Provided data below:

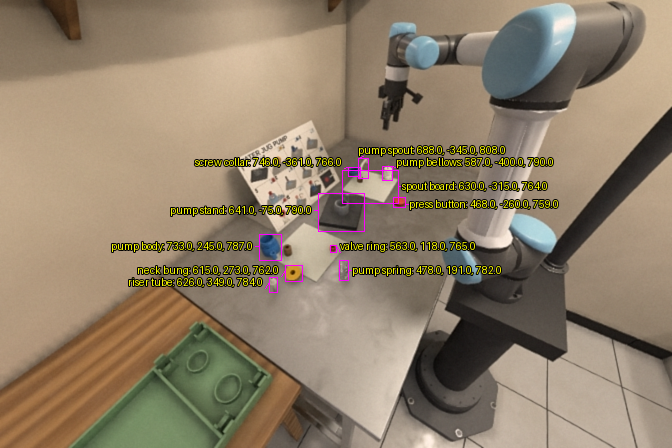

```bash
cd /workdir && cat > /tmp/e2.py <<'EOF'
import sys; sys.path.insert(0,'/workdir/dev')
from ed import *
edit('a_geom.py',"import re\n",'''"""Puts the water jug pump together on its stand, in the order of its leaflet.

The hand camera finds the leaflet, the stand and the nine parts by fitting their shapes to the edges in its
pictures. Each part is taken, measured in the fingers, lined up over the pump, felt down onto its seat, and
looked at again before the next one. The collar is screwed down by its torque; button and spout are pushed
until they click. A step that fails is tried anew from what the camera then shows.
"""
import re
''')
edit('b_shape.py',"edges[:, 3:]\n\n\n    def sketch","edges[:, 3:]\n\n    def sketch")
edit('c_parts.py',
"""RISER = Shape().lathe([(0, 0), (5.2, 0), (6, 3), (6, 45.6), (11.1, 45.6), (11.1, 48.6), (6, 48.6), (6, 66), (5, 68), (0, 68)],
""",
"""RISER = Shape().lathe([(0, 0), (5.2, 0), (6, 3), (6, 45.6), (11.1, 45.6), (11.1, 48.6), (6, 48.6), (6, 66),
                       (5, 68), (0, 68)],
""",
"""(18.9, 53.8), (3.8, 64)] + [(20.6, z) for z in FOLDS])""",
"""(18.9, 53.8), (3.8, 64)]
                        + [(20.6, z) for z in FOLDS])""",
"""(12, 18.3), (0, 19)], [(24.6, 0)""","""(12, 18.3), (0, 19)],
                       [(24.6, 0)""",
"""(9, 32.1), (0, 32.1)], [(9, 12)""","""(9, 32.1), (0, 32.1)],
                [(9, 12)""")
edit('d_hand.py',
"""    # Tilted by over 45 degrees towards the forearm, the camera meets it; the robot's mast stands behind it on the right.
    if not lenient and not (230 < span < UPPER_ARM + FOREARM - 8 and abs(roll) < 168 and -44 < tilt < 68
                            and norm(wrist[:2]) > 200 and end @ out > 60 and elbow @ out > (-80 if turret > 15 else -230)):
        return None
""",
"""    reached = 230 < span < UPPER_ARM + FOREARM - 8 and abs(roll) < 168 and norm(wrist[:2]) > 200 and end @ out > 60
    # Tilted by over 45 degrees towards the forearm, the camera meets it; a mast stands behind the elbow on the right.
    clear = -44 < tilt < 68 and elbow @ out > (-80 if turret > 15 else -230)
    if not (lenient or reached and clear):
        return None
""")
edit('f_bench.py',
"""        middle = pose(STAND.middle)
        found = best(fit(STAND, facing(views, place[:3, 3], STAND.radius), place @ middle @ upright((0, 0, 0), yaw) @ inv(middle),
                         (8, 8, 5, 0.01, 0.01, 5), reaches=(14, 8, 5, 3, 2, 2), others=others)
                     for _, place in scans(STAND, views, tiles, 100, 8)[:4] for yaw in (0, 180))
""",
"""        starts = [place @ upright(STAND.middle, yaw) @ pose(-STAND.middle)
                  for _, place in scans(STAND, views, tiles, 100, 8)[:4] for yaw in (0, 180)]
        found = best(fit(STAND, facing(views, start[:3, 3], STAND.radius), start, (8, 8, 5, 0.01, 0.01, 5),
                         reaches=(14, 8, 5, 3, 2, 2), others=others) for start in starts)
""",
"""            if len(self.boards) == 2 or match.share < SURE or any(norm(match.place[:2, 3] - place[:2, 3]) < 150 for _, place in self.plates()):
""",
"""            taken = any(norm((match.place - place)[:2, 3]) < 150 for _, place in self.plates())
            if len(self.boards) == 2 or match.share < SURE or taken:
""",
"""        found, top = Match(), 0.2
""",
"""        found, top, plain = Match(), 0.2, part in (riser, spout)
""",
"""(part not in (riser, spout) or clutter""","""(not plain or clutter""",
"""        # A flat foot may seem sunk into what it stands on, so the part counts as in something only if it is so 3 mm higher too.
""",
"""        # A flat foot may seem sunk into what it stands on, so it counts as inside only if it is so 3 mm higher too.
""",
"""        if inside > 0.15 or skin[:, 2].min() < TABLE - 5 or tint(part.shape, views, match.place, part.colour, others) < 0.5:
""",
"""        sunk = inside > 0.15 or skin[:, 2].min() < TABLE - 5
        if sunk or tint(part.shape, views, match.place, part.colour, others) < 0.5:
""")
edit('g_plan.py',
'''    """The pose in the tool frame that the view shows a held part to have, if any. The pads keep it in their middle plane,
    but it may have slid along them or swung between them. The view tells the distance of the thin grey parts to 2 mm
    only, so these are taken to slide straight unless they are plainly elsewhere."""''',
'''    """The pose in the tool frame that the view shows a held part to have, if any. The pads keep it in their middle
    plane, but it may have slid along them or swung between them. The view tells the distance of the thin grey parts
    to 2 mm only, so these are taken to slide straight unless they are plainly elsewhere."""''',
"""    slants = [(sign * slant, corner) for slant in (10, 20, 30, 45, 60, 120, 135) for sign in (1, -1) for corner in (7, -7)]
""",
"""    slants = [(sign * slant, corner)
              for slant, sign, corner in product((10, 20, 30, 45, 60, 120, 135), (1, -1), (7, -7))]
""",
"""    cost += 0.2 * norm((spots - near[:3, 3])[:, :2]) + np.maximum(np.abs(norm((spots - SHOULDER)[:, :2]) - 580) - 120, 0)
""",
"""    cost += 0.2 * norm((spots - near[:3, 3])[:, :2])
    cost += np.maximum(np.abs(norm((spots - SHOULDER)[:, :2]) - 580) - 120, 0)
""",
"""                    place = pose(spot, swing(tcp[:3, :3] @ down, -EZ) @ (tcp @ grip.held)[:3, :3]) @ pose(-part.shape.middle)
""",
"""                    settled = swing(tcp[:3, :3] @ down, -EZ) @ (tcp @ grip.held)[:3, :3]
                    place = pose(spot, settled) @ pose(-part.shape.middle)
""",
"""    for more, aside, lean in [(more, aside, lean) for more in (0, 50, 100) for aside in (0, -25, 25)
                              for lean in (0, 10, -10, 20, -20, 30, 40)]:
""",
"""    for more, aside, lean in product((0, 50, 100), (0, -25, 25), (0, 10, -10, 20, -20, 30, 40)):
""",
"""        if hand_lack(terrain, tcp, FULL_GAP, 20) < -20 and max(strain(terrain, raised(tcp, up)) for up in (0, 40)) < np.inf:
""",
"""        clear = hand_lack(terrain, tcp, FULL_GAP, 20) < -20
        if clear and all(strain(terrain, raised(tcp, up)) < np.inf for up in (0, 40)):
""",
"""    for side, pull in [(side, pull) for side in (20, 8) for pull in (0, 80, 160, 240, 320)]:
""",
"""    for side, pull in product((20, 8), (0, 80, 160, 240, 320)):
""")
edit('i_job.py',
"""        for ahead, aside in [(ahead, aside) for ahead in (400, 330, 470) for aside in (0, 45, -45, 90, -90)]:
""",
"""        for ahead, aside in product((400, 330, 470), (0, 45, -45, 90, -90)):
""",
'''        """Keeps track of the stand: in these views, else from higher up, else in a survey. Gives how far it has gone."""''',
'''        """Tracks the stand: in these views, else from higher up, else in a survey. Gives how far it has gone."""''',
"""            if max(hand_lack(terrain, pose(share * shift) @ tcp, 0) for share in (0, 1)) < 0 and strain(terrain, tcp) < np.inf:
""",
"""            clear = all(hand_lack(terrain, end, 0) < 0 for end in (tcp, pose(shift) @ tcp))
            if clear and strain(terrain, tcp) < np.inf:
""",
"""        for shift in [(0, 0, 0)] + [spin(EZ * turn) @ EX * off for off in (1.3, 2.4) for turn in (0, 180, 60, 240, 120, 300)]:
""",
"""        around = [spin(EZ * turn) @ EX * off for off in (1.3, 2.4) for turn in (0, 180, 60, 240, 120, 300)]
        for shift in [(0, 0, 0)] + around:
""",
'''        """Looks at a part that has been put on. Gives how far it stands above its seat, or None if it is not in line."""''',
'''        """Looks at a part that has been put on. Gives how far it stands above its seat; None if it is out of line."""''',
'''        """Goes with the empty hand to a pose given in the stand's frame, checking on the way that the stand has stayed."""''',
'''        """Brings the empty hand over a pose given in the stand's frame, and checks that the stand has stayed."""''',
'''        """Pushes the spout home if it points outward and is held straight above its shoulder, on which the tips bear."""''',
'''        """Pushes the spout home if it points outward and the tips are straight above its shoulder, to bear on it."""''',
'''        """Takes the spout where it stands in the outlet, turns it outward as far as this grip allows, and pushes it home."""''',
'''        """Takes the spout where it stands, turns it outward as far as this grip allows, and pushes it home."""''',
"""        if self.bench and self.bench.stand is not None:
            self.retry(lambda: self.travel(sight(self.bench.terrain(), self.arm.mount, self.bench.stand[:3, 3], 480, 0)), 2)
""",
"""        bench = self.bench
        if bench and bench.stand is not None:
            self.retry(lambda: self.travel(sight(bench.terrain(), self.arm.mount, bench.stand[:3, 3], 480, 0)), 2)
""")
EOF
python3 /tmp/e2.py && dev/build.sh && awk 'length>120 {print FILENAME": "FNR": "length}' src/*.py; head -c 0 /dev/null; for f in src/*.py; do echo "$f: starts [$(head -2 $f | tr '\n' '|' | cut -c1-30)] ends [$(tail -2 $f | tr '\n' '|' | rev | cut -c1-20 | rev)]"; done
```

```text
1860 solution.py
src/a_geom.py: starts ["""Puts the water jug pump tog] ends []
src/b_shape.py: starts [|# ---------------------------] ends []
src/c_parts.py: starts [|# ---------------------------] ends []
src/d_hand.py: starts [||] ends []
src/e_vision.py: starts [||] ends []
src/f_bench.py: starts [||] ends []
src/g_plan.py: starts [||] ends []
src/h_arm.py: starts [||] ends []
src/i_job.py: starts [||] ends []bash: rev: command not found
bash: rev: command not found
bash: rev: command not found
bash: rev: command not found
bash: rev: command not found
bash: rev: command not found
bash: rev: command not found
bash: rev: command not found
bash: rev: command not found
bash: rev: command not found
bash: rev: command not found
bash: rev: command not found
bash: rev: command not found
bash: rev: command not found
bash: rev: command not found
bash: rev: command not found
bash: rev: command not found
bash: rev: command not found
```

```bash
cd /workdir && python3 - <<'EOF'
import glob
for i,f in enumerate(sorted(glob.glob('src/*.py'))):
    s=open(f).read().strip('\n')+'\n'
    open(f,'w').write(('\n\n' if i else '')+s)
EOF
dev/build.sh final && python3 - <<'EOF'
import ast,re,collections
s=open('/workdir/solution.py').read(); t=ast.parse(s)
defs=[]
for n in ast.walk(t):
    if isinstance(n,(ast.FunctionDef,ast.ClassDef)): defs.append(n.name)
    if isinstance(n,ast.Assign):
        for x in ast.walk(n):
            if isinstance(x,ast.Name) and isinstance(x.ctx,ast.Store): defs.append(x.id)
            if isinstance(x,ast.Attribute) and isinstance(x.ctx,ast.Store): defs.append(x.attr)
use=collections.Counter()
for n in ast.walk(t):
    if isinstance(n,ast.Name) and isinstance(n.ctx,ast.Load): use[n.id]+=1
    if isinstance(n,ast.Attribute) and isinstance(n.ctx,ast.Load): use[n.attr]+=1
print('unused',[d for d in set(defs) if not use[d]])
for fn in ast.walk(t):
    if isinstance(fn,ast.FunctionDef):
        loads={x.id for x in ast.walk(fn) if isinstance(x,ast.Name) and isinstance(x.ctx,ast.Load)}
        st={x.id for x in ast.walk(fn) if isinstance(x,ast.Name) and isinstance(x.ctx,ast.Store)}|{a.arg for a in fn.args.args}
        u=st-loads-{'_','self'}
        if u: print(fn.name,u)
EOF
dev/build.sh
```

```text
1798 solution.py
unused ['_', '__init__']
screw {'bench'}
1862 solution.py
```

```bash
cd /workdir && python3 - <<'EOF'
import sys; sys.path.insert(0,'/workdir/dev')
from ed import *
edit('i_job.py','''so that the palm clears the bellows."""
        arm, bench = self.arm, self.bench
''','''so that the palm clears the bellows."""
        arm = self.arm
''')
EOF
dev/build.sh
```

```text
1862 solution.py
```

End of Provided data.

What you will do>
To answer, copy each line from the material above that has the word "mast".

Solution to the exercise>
"""    # Tilted by over 45 degrees towards the forearm, the camera meets it; the robot's mast stands behind it on the right.
    # Tilted by over 45 degrees towards the forearm, the camera meets it; a mast stands behind the elbow on the right.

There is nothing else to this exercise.